No!!! Michael Moore puts out a crock-umentary that’s unbalanced? Never!! Never, I say!!!

(I’ve seen ‘Roger and Me’ and ‘Bowling for Columbine’. I deeply regret that any of my $$ went into that fraud’s pocket. Also, those 2 were enough.)

I wonder if anyone has bothered to ask the doctors if they don’t mind taking orders from government bureaucrats. I know that it would be a thrill to study for 10 years, suffer through residency, finally start to make money at about age 30, and then have some seedy gov’t bureaucrat tell me how much I may earn and who I must serve.

Is the goal of being a doctor to be a robot who takes orders? If so, if doctors are to be made slaves, what will we depend on when they operate on us? Does anyone here WANT to be operated on by someone who doesn’t mind being a slave?

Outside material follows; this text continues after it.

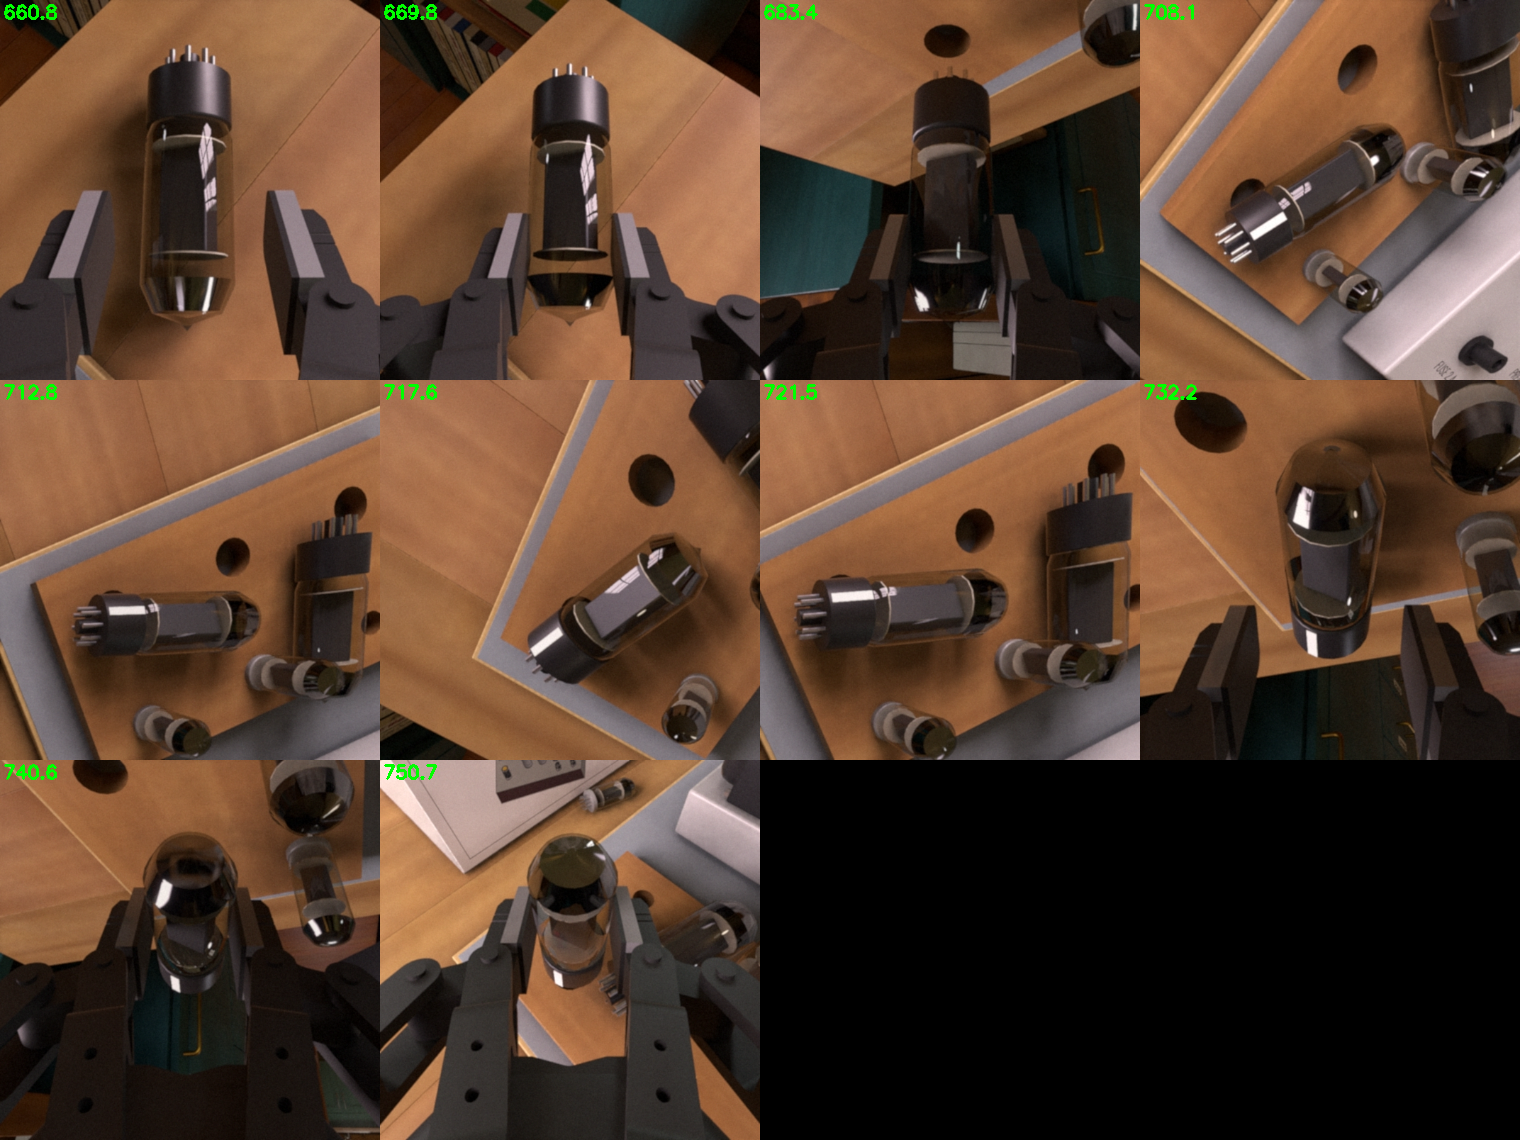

Oh, the doctors’ opinions don’t matter? Well, as long as we’re going to tell highly intelligent people what to do…

[quote]
Lorisco wrote:
The ambulance companies are also regulated by the county. They are required to take an emergency patient to the nearest hospital that can treat them. And any hospital, private or public, that operates an Emergency Department must treat all patients regardless of ability to pay. That is the law.

vroom wrote:
I haven’t seen the movie, but let me ask a question about this. There is an issue above and beyond getting treatment. Do these people get a bill whether or not they have the ability to pay, so that they are basically forced into bankruptcy?

I don’t know the answer, but unless the care is “free” when you don’t have coverage, then getting emergency treatment is only half the story…[/quote]

This can happen, but its frequency gets wildly overstated by advocates of universal health care.